Sungguh kita yakin bahwa ketakwaan dan kesabaran merupakan modal utama bagi kita dalam menghadapi pandemi covid-19. Keyakinan ini cukup beralasan mengingat Allah Swt telah berjanji akan memberikan jalan keluar bagi orang yang bertakwa dan sabar atas berbagai persoalan yang sedang dialaminya.
“Barangsiapa yang bertaqwa kepada Allah, niscaya Dia akan mengadakan jalan keluar. Dan memberi rezeki dari arah yang tiada disangka-sangkanya”(Ath-Thalaq : 3).
“Sungguh Allah beserta orang-orang yang sabar”(QS Al-Anfal: 46).
Kesabaran itu perlu kita miliki dan pupuk. Sebab, setiap ujian yang mampu kita lalui dengan sabar sejatinya akan melahirkan kemuliaan. Sejarah pun telah membuktikan. Banyak Nabi dan orang saleh yang menghadapi ujian begitu berat, berkat kesabarannya, mereka akhirnya meraih kemuliaan di sisi Allah Swt.

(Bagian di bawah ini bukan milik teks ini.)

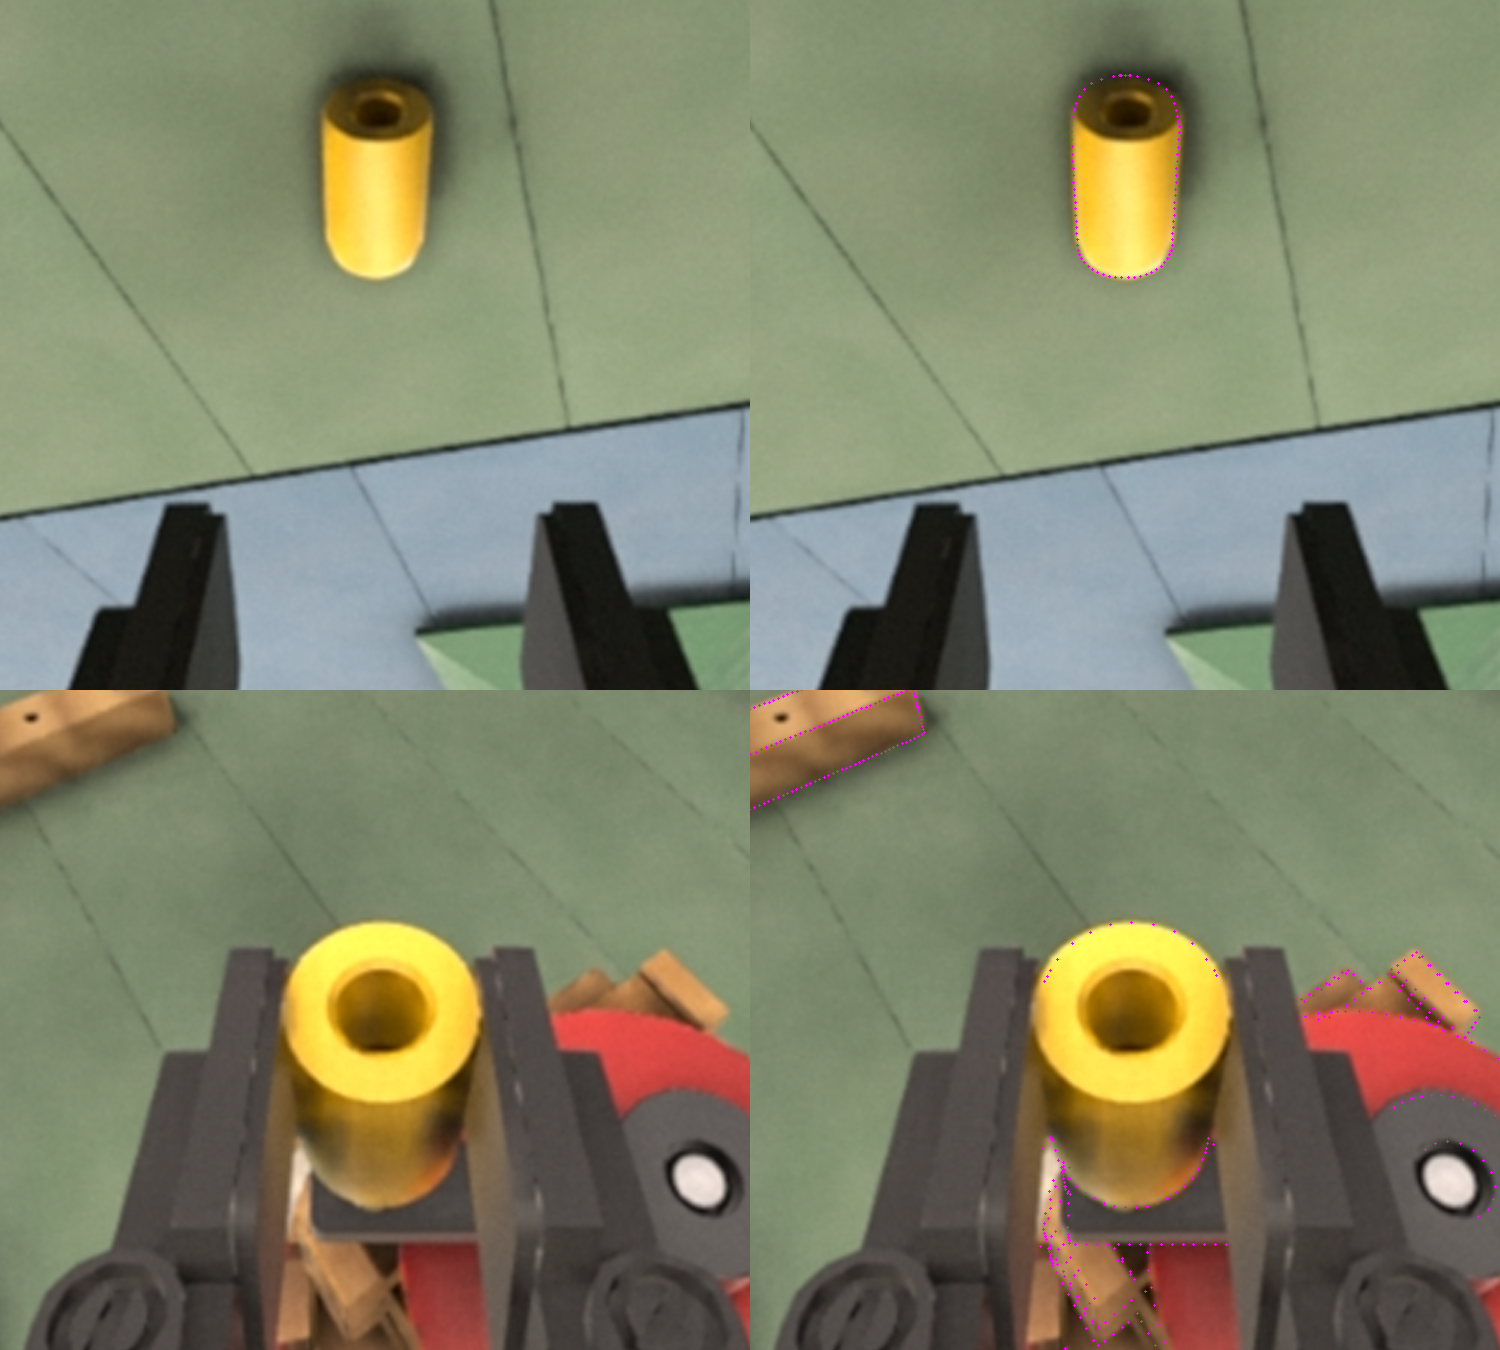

Sebagai contoh, Nabi Yunus yang dikarantina di perut ikan akhirnya mendapati umatnya bertaubat. Nabi Yusuf yang dikarantina di penjara, akhirnya keluar menjadi Nabi dan Raja. Begitu juga dengan Nabi Muhammad Saw, usai menjalani karantina 40 hari di Gua Hira akhirnya dianugerahi wahyu lalu diangkat sebagai Nabi dan Rasul, pembawa rahmat bagi semesta alam.
Besok, insya Allah kita akan merayakan hari kemenangan, Idul Fitri. Meski di tengah keterbatasan dan suasana tidak normal, ini tetap menjadi momentum bagi kita untuk kembali kepada keadaan suci. Inilah fase keterbebasan kita dari segala dosa dan noda sehingga berada dalam kesucian (fitrah).
Seorang muslim yang kembali kepada fitrahnya selain mewujud sebagai hamba yang bertakwa, juga akan memiliki kepekaan sosial yang tinggi kepada lingkungannya. Karena itu, kita sudah sepatutnya tetap bersyukur kepada Tuhan. Sang Khaliq telah memberi kesempatan pada kita untuk menggembleng diri menjadi pribadi takwa dan sabar melalui puasa Ramadhan di tengah pandemi corona. Dengan semangat menginternalisasikan nilai-nilai ketakwaan dan kesabaran tersebut, mudah-mudahan kita akan lebih tangguh, solutif, dan dianugerahi kemenangan dalam perang melawan virus corona.
Selamat berceria merayakan Idul Fitri 1441 H dengan tidak berlebihan dan tetap mematuhi protokol kesehatan. Taqabalallahu minna waminkum.